Data tersebut juga memperjelas bahwa pertumbuhan kripto secara keseluruhan telah terhenti. Sekitar 19% orang dewasa AS melaporkan pernah menggunakan mata uang kripto saat ini, dibandingkan dengan 16% pada tahun 2021. Untuk kelas aset dengan anggaran iklan Super Bowl selama bertahun-tahun, dukungan selebriti, keruntuhan besar, dan presiden yang menjabat secara aktif mendukungnya, hal tersebut merupakan hal yang sangat datar.
Laki-laki berusia 30 hingga 49 tahun memimpin semua kelompok dengan persentase 40%, dibandingkan dengan 17% perempuan dalam kelompok yang sama. Di antara orang dewasa berusia 18 hingga 29 tahun, 38% pria telah menggunakan kripto dibandingkan 15% wanita. Kesenjangan tersebut terus muncul di setiap siklus survei.

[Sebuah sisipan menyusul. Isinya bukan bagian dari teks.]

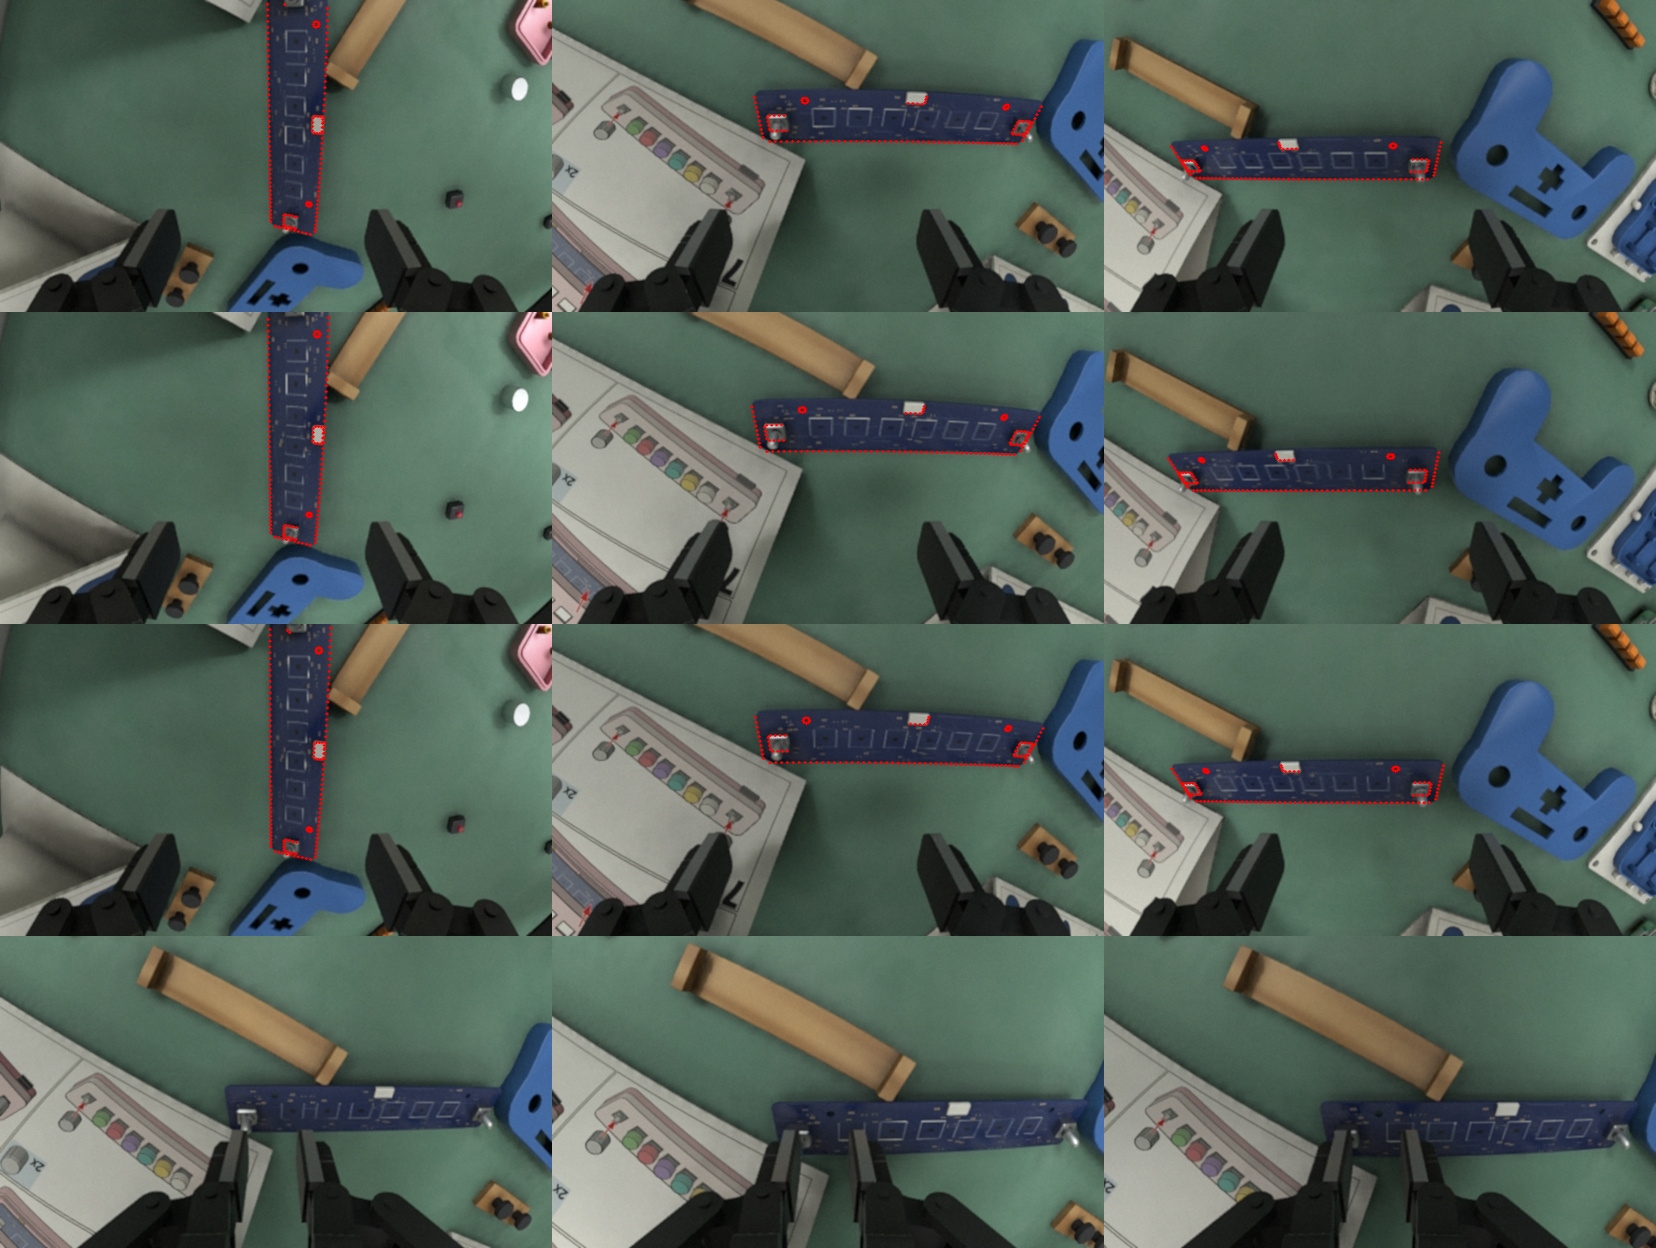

Dari segi pendapatan, tren kripto berlawanan arah dengan apa yang telah lama dijanjikan oleh industri. Masyarakat dewasa berpendapatan tinggi kini melaporkan penggunaan sebesar 27%, naik dari 17% pada tahun 2021. Penggunaan masyarakat berpendapatan menengah meningkat dari 17% menjadi 20%. Penduduk Amerika yang berpendapatan rendah naik dari 15% menjadi 16% – pada dasarnya datar. Promosi “penyeimbang finansial” belum muncul dalam data.
Survei Pew Research Center dilakukan pada 20-26 Januari 2026 terhadap 8.512 orang dewasa AS yang menjadi anggota American Trends Panel di pusat tersebut.